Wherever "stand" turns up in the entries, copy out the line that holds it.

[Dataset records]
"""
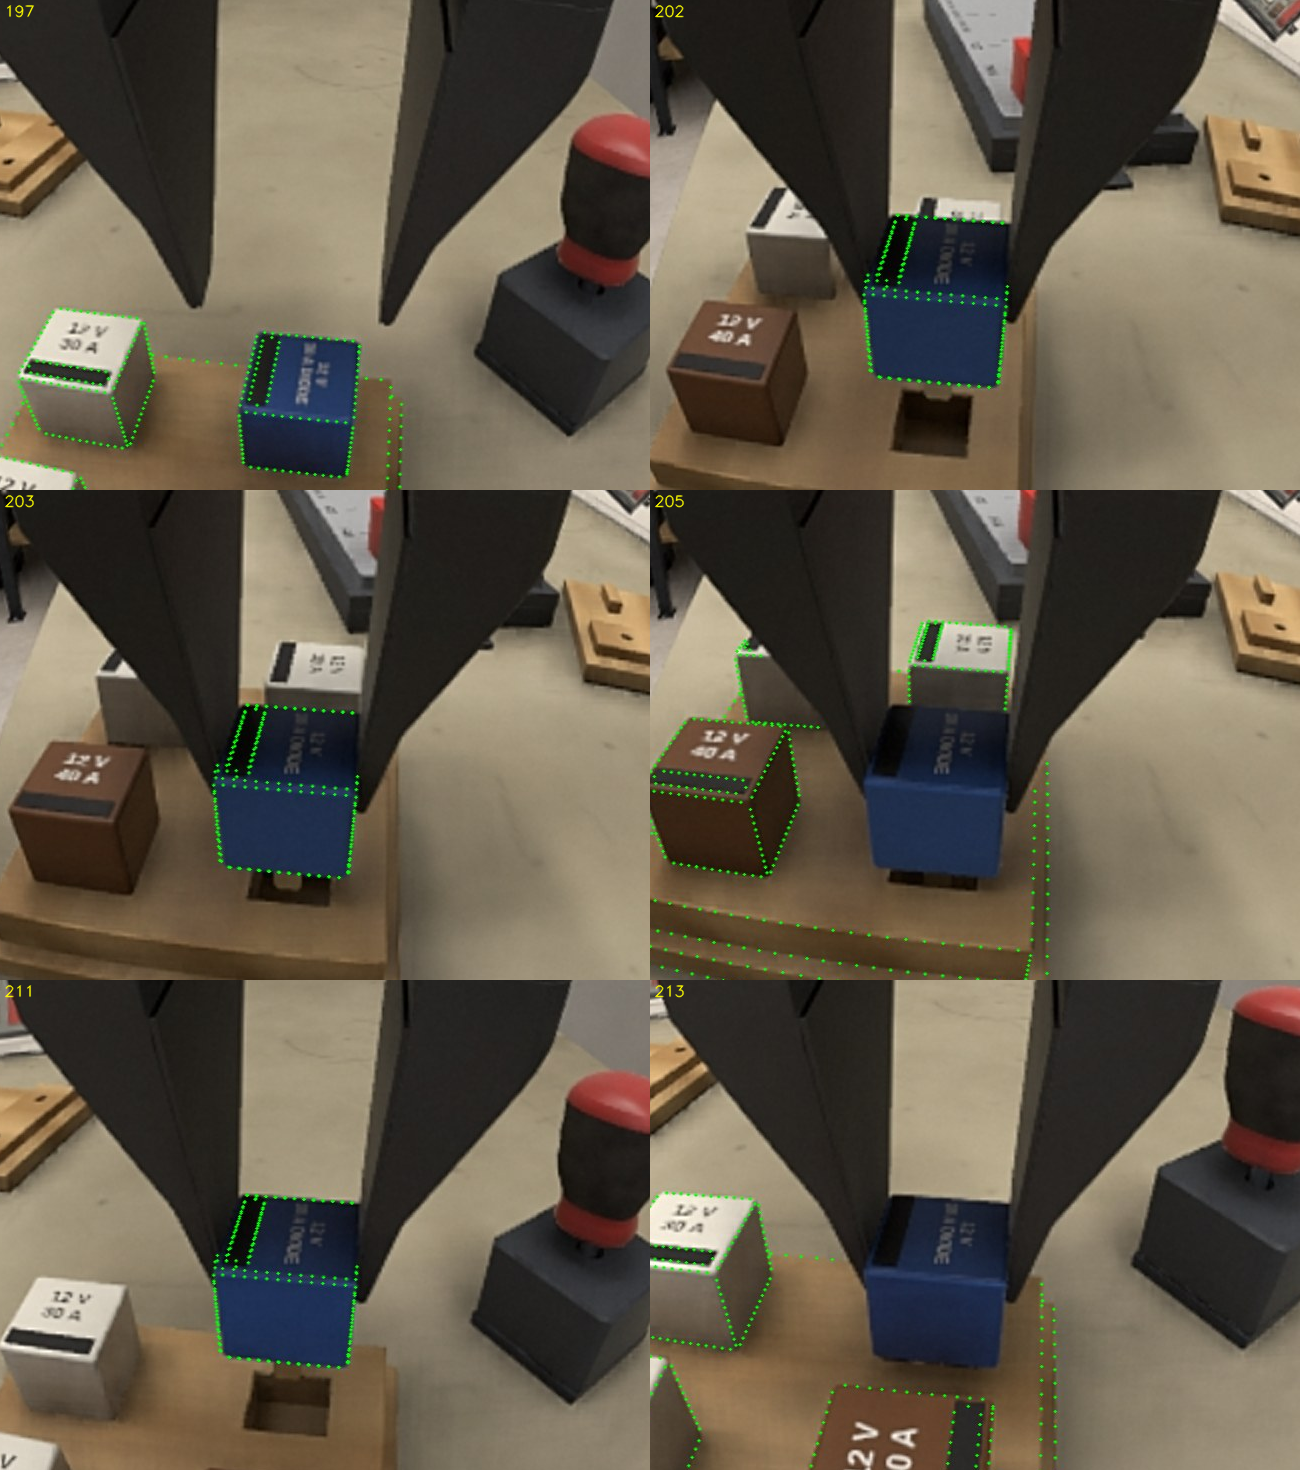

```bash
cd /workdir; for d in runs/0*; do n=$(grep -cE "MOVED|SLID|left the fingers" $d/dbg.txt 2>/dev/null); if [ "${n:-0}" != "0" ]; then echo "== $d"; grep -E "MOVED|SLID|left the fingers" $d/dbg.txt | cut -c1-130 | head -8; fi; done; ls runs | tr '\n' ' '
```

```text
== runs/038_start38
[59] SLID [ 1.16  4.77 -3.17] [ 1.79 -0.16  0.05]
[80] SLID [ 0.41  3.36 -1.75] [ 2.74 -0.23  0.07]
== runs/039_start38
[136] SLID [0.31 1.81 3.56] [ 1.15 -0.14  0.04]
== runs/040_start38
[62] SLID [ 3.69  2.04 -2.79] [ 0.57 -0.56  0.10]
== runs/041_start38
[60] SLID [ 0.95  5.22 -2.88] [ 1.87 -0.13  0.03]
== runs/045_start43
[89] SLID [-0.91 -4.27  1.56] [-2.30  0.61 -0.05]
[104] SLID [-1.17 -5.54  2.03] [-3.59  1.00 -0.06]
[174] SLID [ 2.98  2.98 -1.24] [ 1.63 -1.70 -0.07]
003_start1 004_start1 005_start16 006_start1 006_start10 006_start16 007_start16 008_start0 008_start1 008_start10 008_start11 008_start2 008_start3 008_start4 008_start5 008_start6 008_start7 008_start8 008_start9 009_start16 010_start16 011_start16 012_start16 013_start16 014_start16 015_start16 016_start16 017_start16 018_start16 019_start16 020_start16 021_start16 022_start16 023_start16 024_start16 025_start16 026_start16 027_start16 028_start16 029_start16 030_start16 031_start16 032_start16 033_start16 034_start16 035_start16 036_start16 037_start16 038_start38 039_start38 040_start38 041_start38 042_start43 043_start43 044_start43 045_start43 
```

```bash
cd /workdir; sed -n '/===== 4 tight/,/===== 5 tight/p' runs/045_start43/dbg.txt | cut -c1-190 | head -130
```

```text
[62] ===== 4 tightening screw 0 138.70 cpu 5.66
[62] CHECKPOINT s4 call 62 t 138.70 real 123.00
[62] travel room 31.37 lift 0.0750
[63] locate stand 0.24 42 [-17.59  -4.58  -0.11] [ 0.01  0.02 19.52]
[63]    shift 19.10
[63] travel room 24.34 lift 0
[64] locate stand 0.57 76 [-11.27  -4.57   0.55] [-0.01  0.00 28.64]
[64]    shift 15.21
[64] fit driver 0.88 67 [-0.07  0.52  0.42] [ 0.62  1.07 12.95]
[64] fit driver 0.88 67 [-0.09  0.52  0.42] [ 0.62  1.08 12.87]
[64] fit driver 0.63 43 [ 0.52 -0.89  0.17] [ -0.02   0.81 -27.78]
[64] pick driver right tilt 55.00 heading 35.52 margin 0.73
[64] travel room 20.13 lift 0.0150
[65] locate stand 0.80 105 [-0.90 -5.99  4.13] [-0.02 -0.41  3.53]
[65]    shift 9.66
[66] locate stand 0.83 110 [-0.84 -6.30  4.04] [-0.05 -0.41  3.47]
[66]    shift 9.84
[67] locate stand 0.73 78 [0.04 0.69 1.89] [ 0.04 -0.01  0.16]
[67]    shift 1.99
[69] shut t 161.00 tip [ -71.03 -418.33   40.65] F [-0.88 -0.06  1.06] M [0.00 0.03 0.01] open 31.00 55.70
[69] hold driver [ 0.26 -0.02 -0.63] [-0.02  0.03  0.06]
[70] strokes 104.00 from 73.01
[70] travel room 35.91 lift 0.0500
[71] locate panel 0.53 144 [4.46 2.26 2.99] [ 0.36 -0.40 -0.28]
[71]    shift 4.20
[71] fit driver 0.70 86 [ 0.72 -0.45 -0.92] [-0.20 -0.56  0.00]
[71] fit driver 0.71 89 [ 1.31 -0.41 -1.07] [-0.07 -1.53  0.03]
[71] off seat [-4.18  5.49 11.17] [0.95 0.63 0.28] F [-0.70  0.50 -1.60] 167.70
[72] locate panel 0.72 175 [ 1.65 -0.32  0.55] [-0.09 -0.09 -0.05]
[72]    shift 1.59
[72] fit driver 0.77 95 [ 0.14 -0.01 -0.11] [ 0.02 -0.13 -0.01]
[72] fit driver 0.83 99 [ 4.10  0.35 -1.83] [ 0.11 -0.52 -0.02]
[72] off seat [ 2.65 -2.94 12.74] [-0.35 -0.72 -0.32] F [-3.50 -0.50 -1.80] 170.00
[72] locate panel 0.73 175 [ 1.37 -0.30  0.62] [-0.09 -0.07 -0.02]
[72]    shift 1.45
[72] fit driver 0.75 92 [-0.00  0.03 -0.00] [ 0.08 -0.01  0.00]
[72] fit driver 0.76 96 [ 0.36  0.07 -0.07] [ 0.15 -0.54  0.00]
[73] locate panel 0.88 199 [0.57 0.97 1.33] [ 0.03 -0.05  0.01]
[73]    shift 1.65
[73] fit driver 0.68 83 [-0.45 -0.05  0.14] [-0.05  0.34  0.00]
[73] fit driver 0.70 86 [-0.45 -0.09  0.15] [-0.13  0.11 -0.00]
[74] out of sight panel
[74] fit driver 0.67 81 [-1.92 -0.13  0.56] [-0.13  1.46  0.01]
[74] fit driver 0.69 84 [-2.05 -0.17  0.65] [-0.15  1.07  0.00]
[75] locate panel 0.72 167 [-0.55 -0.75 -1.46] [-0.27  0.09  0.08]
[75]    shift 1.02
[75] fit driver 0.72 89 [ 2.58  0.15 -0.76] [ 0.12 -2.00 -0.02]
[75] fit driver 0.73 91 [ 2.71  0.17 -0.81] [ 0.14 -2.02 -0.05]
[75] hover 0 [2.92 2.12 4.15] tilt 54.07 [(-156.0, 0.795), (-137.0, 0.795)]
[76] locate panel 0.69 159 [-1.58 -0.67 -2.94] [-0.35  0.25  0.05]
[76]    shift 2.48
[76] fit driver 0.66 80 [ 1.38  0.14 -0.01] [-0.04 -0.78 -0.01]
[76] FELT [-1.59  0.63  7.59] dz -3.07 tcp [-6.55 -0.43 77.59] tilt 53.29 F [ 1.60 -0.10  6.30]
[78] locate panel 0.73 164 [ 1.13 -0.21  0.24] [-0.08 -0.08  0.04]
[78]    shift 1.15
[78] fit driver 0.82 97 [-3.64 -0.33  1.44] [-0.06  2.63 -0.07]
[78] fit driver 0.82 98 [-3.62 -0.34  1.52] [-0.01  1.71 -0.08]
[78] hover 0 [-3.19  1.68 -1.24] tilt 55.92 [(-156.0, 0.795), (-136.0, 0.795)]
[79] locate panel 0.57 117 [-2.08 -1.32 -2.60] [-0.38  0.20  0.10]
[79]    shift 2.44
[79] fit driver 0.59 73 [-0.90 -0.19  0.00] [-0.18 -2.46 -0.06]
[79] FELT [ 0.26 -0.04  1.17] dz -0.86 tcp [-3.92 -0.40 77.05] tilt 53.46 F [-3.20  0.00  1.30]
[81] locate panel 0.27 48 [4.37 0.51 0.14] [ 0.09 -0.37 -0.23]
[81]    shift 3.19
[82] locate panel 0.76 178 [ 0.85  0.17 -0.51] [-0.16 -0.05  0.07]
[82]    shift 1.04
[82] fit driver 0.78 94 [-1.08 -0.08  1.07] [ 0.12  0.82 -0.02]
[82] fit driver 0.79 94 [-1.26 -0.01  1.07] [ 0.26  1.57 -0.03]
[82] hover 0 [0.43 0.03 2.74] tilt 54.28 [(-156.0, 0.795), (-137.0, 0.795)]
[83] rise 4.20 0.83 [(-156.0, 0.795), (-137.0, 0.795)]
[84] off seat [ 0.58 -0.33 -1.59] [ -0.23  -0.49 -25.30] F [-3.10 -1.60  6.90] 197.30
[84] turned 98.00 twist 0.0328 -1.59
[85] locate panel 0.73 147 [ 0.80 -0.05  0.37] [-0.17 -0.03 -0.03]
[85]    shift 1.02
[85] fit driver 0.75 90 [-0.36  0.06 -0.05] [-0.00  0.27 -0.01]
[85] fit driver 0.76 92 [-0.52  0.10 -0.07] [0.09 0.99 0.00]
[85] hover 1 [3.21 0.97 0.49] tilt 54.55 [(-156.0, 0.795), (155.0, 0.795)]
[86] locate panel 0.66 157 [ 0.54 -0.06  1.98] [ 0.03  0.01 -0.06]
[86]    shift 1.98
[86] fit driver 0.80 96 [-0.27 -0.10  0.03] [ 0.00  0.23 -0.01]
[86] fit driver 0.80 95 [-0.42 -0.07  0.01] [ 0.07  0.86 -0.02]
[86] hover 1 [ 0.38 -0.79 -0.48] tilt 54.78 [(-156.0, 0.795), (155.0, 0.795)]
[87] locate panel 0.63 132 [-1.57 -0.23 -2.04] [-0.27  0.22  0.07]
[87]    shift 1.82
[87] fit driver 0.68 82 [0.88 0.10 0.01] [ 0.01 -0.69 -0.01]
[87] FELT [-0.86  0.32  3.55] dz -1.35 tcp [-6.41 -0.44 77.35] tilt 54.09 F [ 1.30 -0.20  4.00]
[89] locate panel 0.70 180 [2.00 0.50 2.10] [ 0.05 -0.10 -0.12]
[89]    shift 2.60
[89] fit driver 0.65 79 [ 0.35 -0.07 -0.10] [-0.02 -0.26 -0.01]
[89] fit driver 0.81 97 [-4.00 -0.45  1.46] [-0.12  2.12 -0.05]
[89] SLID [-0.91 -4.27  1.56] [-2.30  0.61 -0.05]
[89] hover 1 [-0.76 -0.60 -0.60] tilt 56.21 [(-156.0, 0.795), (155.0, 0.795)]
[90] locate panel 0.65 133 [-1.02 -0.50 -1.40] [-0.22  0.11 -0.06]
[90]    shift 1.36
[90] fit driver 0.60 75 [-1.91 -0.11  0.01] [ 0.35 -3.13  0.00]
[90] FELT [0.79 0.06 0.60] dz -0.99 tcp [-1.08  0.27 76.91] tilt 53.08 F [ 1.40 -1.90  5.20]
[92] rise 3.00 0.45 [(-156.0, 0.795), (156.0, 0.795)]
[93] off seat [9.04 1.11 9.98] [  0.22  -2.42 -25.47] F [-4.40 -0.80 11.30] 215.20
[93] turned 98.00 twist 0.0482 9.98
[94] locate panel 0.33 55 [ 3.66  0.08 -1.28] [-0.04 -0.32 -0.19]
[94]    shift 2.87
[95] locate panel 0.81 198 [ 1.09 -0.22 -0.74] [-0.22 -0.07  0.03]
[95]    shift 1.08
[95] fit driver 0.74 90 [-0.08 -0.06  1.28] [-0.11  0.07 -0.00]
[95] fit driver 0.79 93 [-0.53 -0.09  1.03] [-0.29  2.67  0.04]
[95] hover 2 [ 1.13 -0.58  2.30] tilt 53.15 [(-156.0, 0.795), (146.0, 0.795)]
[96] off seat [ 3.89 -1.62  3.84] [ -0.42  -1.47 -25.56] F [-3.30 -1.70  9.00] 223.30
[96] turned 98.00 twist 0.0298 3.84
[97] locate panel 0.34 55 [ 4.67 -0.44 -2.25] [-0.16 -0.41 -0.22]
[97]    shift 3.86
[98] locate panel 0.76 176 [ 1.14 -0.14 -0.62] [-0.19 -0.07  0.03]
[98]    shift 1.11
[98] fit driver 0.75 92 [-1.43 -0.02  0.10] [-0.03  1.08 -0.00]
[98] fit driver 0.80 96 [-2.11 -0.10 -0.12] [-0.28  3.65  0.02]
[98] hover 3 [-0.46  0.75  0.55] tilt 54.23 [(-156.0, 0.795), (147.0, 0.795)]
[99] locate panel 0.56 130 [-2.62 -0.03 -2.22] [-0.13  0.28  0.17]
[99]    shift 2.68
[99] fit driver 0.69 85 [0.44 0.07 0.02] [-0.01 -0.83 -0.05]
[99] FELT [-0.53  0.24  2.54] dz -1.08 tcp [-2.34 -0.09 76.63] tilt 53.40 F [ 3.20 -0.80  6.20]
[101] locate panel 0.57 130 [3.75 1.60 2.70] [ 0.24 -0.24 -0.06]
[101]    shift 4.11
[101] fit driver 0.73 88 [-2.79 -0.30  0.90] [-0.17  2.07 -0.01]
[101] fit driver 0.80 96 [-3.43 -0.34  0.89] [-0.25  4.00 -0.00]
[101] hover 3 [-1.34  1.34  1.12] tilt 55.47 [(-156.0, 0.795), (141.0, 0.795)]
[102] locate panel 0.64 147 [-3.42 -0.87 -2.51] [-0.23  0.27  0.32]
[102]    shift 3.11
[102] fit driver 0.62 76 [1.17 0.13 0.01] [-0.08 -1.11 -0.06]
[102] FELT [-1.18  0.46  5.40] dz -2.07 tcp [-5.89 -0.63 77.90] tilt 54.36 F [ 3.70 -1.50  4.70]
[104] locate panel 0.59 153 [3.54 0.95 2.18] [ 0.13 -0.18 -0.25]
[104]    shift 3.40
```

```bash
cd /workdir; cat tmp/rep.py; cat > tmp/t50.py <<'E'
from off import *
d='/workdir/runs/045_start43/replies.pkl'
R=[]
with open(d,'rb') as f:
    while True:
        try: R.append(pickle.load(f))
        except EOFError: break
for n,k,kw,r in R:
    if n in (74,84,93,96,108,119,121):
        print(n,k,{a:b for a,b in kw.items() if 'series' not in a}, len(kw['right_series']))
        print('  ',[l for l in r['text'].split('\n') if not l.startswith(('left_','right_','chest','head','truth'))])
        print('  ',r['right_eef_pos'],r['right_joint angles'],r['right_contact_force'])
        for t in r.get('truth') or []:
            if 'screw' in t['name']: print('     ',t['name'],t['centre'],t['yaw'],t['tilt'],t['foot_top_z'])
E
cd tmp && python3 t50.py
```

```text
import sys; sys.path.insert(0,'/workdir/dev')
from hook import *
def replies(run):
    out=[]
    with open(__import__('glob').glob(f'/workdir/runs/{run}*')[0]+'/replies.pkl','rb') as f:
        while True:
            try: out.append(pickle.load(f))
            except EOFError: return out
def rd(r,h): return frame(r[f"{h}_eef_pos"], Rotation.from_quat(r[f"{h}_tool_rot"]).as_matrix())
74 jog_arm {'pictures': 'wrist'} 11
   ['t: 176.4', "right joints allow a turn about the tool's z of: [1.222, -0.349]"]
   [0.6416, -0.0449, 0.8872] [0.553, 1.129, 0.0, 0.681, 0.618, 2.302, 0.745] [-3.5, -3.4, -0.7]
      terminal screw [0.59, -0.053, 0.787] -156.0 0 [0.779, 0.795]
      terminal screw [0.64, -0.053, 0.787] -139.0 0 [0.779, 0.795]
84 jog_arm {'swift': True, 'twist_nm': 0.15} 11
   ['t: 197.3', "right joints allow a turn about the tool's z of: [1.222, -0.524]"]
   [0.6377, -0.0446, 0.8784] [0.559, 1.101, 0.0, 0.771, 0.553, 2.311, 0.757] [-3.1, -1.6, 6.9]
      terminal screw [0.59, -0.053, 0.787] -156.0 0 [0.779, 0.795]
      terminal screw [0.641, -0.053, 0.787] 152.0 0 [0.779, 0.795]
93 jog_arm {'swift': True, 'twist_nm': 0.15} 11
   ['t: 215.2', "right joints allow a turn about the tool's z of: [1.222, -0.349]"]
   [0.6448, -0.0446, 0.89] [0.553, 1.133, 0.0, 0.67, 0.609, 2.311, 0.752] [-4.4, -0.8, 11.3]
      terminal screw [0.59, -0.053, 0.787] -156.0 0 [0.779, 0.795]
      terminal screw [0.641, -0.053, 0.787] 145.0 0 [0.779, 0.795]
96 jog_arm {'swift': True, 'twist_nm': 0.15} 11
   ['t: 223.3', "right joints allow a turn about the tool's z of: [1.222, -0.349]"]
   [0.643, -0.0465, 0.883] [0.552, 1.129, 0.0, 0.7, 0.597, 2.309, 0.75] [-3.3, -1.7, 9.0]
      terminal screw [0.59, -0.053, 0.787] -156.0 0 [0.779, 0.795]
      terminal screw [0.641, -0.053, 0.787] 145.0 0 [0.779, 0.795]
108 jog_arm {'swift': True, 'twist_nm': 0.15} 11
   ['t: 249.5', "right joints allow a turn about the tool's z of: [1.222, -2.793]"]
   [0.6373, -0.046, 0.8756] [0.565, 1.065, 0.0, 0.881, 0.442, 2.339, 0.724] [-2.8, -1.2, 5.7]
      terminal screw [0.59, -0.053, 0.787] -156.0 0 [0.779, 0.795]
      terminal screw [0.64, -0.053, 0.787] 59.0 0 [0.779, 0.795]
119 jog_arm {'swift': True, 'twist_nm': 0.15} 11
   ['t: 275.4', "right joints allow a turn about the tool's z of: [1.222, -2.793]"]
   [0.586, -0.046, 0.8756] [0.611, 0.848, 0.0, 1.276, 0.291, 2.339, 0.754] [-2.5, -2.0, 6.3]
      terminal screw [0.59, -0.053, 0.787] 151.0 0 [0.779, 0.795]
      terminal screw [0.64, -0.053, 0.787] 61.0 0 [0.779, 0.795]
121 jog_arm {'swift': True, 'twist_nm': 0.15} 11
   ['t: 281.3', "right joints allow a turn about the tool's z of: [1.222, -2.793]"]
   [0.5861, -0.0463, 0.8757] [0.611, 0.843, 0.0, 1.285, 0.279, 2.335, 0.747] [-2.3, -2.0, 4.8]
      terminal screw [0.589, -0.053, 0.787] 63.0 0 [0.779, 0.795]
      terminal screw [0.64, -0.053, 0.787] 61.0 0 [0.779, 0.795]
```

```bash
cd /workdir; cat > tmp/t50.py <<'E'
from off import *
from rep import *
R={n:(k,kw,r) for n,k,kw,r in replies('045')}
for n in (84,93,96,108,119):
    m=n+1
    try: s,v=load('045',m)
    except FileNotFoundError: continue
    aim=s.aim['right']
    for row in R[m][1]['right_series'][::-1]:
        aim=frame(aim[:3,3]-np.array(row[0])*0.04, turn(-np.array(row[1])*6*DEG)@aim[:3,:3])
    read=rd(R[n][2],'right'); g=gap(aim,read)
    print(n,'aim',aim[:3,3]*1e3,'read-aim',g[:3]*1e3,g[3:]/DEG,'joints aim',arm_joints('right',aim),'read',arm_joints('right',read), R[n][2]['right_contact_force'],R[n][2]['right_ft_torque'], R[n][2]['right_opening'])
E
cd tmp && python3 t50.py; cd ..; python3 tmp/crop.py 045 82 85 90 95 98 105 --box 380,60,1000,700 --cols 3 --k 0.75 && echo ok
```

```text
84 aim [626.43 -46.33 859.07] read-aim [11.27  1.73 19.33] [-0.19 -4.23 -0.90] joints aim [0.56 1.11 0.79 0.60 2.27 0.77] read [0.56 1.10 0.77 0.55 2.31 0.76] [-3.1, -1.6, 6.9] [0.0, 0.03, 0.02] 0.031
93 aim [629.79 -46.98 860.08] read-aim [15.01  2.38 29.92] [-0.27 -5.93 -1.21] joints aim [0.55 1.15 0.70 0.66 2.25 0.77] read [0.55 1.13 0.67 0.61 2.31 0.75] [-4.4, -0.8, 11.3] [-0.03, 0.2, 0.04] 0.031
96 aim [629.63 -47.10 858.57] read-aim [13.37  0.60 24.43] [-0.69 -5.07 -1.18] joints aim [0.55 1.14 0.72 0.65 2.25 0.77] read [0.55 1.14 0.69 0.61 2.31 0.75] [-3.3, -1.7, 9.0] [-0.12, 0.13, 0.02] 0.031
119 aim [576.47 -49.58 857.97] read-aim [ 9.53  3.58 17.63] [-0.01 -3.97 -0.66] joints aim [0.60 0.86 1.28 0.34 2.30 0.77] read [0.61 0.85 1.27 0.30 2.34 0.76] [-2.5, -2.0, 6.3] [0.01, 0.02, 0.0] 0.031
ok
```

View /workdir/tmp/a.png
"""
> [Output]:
[63] locate stand 0.24 42 [-17.59  -4.58  -0.11] [ 0.01  0.02 19.52]
[64] locate stand 0.57 76 [-11.27  -4.57   0.55] [-0.01  0.00 28.64]
[65] locate stand 0.80 105 [-0.90 -5.99  4.13] [-0.02 -0.41  3.53]
[66] locate stand 0.83 110 [-0.84 -6.30  4.04] [-0.05 -0.41  3.47]
[67] locate stand 0.73 78 [0.04 0.69 1.89] [ 0.04 -0.01  0.16]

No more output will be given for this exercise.